I recommend you determine how much time you actually have—as well as how much of that time you actually WANT to spend—to declutter.
For me, what’s manageable is just 10-20 minutes day.
That’s it! And I stick to that goal. I set a timer and I spend that time sifting through one basket or one drawer or one section of my closet until I’ve found the appropriate place to put each item.
And remember…when you do this…you should NOT be straining to find a home for EVERY knick-knack.
This is when you purge. IF you already have one tweezer in that drawer, you don’t need a second. If you haven’t worn that belt in the past year, it goes in the Goodwill bag (and the Goodwill bag goes to Goodwill—not shoved back into the bottom of your closet!).
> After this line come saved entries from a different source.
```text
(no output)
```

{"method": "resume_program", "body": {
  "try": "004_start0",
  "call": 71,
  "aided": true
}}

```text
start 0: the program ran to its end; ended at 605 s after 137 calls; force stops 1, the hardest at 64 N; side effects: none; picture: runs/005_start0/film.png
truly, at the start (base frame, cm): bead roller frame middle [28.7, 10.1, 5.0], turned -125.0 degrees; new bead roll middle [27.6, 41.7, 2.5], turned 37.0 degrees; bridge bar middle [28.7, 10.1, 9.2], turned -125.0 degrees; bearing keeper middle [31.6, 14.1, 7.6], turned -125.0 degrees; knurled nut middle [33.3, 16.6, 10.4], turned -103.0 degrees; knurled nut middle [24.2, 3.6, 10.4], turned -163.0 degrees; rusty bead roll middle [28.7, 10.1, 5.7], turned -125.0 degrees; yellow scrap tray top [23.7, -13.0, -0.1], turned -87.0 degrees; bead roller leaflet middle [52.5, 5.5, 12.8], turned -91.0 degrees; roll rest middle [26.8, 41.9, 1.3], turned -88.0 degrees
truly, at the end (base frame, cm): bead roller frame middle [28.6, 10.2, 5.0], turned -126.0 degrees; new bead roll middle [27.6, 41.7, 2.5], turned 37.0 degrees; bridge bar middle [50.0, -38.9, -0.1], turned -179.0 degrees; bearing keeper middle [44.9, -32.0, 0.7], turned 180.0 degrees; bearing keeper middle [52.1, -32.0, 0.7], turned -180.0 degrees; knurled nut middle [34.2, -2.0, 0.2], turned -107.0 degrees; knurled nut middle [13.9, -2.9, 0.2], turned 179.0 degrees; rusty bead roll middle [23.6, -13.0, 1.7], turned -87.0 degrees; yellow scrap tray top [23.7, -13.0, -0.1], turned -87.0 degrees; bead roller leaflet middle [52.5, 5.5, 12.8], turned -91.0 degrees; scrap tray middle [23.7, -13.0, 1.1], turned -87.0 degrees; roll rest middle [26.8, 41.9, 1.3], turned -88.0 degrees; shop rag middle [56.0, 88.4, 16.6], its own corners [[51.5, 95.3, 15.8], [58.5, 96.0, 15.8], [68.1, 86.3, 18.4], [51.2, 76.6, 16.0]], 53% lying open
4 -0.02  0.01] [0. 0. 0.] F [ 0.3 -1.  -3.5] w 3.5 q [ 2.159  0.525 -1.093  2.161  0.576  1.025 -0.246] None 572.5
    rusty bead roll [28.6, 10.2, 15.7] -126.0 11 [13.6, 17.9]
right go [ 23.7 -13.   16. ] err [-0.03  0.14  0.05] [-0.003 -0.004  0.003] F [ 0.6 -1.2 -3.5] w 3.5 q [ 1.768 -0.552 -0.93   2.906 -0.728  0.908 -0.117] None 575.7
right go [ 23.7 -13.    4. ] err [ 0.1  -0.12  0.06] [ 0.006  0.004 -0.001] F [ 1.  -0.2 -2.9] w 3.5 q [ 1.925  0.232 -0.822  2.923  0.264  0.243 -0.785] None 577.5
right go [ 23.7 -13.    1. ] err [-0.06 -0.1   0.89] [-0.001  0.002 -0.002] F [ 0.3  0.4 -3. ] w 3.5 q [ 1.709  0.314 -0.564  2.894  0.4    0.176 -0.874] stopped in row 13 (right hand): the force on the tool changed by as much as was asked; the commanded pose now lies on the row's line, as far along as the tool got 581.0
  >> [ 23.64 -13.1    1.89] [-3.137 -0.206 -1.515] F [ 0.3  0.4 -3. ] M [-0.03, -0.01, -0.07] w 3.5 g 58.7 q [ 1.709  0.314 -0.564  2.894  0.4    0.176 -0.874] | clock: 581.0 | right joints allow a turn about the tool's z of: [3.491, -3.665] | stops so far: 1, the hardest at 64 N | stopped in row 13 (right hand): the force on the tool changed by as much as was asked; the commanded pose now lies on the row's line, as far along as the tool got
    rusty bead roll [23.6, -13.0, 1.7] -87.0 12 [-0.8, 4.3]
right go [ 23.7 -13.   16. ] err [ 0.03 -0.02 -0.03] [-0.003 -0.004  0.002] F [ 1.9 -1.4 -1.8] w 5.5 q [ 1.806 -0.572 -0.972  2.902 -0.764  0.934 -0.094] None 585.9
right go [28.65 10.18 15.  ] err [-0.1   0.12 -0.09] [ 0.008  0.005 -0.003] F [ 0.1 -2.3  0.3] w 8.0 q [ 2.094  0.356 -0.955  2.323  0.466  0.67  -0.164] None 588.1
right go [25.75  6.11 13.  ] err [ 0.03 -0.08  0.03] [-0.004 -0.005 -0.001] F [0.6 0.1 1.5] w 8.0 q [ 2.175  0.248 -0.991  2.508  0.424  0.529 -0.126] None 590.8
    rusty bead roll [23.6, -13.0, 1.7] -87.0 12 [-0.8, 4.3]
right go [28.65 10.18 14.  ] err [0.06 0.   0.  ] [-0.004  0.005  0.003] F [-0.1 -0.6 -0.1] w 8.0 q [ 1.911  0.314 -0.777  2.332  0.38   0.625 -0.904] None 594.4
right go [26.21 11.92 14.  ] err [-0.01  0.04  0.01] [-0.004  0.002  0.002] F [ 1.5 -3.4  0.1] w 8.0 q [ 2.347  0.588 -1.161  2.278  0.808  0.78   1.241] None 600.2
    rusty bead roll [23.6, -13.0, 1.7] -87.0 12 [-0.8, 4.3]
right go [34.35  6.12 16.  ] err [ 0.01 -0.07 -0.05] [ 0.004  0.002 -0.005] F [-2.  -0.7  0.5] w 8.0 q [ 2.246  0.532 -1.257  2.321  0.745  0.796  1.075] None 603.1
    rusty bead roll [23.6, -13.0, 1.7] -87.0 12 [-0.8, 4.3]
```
While you’re completing this step, try to remember that your home is a place for you to LIVE. Not a place to store all your stuff.
And make sure you give each of your family members the same time limit each day to sift through their own clutter in each hotspot area and hold them accountable.
There you have it— a system to declutter and organize your house that ACTUALLY WORKS and ISN’T overwhelming.
Now hop to it!
Already forgot where to start? Here’s a summary:
- Determine Your Clutter Hotspots
- Ask yourself:
- Why does clutter accumulate here?
- Are there any design interventions that could fix the problem?
- Are there any behavior interventions I need to motivate my family?
- Ask yourself:
- Implement any design and behavior interventions
- Determine a set amount of time to declutter—sift through cluttered areas or design intervention solutions and hold each family member accountable.
- Commit to giving away or throwing out duplicate items, items you haven’t used in 6-12 months, or items that do not bring you any joy.